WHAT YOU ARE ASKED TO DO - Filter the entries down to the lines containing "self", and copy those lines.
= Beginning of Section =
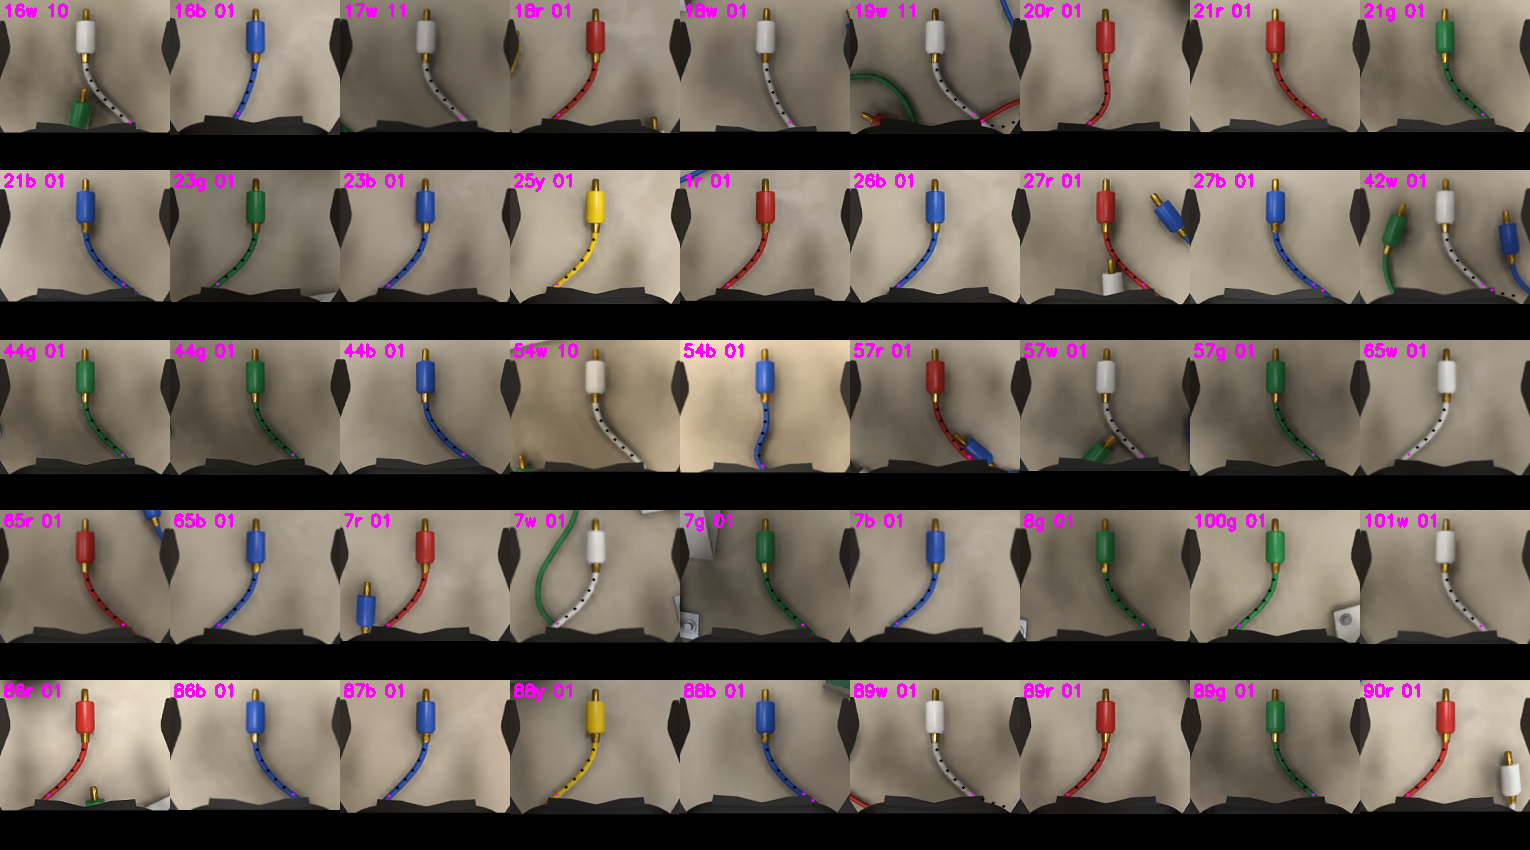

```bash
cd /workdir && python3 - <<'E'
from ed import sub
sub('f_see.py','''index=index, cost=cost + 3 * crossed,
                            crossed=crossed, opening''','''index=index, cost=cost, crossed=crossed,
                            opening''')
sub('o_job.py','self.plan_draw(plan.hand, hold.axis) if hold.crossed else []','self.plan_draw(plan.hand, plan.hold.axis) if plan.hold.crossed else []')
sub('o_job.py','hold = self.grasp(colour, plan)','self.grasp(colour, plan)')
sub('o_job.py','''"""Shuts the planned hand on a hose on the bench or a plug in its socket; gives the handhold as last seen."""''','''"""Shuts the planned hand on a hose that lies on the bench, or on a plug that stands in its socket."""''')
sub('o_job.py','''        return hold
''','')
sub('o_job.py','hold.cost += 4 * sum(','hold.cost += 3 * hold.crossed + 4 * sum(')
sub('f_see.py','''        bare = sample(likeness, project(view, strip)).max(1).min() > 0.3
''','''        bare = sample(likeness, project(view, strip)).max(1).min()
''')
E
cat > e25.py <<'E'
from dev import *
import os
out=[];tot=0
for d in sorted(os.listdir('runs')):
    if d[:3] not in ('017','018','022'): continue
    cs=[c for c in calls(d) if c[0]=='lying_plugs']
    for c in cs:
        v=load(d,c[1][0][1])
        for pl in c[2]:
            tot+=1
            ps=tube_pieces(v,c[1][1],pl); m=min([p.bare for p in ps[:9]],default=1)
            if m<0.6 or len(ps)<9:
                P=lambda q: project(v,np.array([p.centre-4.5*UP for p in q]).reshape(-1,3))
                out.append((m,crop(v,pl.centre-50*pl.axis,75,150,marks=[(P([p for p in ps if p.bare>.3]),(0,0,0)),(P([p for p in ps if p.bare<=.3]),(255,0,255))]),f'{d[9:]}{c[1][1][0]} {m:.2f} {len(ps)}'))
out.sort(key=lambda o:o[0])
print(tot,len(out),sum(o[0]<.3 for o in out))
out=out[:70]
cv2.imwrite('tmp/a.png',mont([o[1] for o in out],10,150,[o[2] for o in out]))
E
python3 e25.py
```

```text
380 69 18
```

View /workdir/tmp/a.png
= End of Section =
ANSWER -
sub('o_job.py','self.plan_draw(plan.hand, hold.axis) if hold.crossed else []','self.plan_draw(plan.hand, plan.hold.axis) if plan.hold.crossed else []')
sub('o_job.py','hold = self.grasp(colour, plan)','self.grasp(colour, plan)')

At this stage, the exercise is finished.